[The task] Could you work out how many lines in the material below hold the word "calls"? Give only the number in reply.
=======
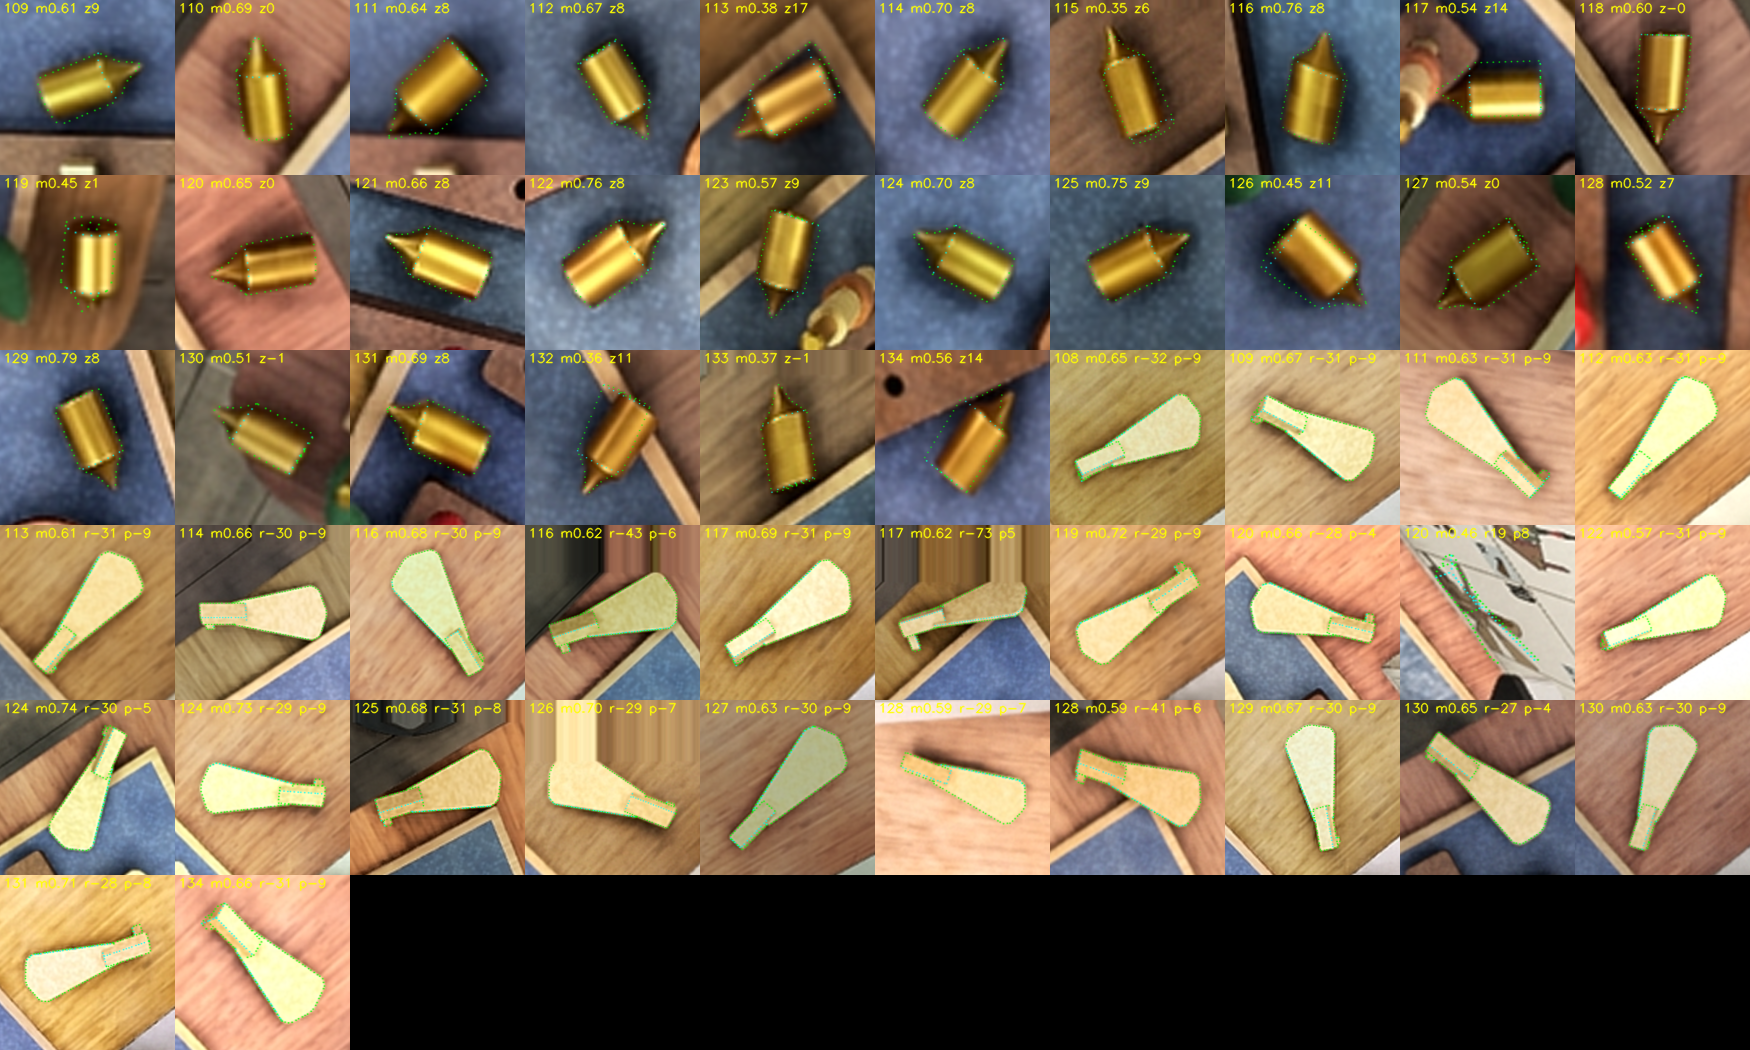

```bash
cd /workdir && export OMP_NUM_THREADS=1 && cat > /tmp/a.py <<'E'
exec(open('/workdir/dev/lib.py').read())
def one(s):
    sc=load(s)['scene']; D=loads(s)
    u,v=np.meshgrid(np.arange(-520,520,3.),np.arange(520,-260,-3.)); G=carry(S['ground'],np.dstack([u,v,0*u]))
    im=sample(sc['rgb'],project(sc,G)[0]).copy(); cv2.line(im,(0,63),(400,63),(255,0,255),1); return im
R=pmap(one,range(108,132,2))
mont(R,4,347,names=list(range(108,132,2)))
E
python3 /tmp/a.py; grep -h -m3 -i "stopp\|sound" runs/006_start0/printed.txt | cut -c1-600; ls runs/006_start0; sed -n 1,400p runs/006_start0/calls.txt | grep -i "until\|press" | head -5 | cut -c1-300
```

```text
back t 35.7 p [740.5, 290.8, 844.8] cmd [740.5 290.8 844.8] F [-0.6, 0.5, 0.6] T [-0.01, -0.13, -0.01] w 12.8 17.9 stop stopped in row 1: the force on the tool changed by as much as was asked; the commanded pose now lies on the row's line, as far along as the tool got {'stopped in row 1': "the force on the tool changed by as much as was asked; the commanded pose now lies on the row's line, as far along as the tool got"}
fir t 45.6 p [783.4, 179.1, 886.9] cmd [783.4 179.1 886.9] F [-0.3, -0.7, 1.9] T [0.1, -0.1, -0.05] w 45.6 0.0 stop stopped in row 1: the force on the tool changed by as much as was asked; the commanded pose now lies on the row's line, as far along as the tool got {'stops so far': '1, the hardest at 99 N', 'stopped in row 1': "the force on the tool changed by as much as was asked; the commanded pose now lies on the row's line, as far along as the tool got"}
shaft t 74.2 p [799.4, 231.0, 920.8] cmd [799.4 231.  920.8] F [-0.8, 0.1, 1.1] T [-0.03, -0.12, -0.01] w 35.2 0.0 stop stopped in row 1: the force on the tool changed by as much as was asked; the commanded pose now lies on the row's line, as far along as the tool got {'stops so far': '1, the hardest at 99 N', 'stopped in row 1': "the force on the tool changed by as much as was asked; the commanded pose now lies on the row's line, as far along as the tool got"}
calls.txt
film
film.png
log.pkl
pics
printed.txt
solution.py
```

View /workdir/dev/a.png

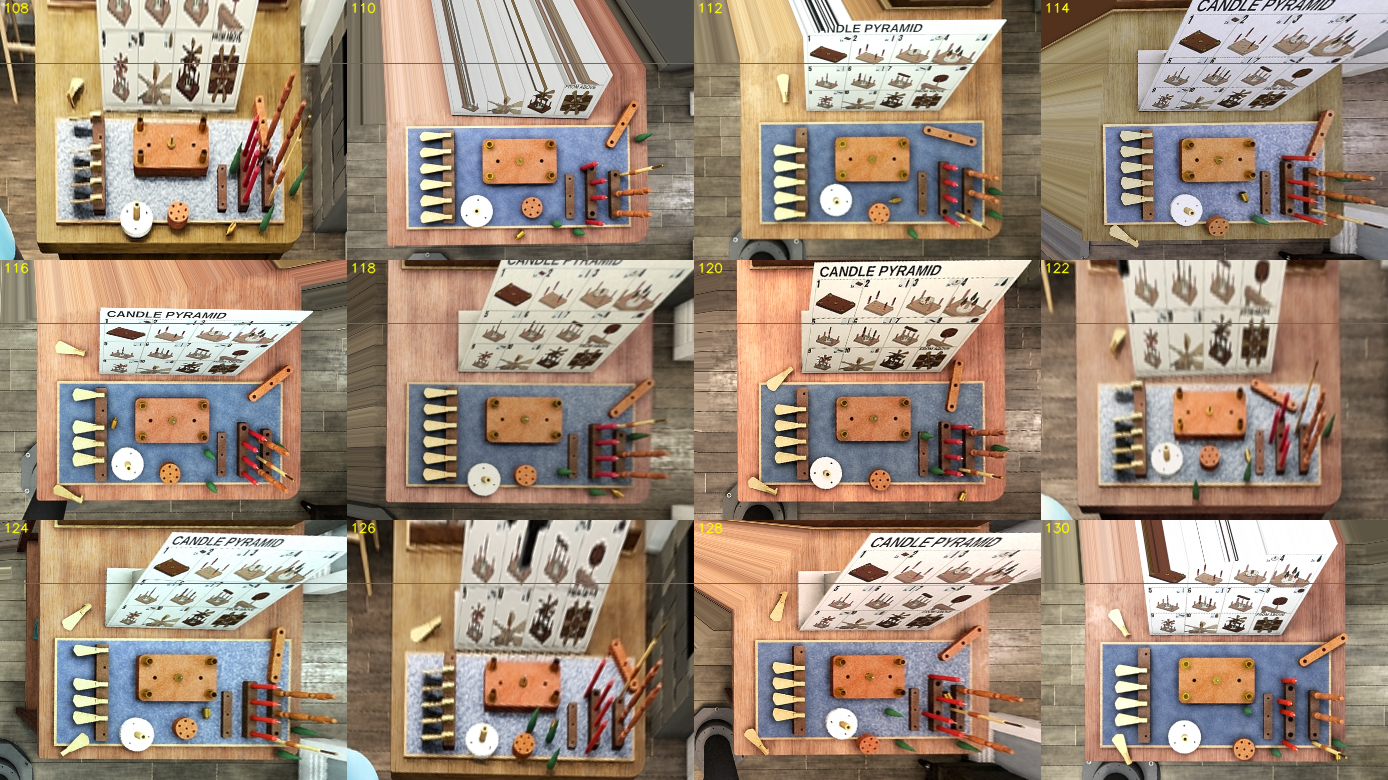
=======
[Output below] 2